Having acknowledged the reasoned proposal made by the Board of Statutory Auditors, as the internal control and audit committee, containing a recommendation regarding the entrustment of the statutory audit engagement of OVS' accounts for the years 2023-2031, the Ordinary Shareholders' Meeting resolved to entrust this engagement to the audit firm of KPMG S.p.A..

Integration of the Board of Statutory Auditors

The Ordinary Shareholders' Meeting, at the proposal of the shareholder Tamburi Investment Partners S.p.A., which holds 82,744,373 ordinary shares representing 28.44% of the share capital of OVS, resolved to supplement the Board of Statutory Auditors by appointing Ms Federica Menichetti as standing auditor of OVS, who shall remain in office together with the other members of the Board of Statutory Auditors until the date of the Shareholders' Meeting called to approve the financial statements for the year ended 31 January 2023; the compensation will be that approved by the Shareholders' Meeting on 9 July 2020. As a result of this resolution, Ms Emanuela Italia Fusa was again appointed Alternate Auditor.

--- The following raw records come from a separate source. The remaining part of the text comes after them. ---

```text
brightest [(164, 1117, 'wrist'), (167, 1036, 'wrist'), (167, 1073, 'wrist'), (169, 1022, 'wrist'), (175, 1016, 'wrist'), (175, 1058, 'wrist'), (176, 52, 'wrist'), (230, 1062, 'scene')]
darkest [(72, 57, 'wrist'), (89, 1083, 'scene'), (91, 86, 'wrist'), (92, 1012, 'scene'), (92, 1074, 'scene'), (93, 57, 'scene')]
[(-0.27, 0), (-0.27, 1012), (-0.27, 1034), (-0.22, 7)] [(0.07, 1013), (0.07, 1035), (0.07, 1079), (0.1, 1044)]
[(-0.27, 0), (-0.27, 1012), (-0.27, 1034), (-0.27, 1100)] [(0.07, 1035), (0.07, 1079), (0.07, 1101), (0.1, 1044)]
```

The curriculum vitae of Ms Federica Menichetti, as well as the proposal formulated by the shareholder Tamburi Investment Partners S.p.A., is available on the Company's website at www.ovscorporate.it.

Sales trend update

In the light of the sales now being recorded, which resulted higher than our expectations, we can confirm our forecasts for growth in economic and financial results in 2022.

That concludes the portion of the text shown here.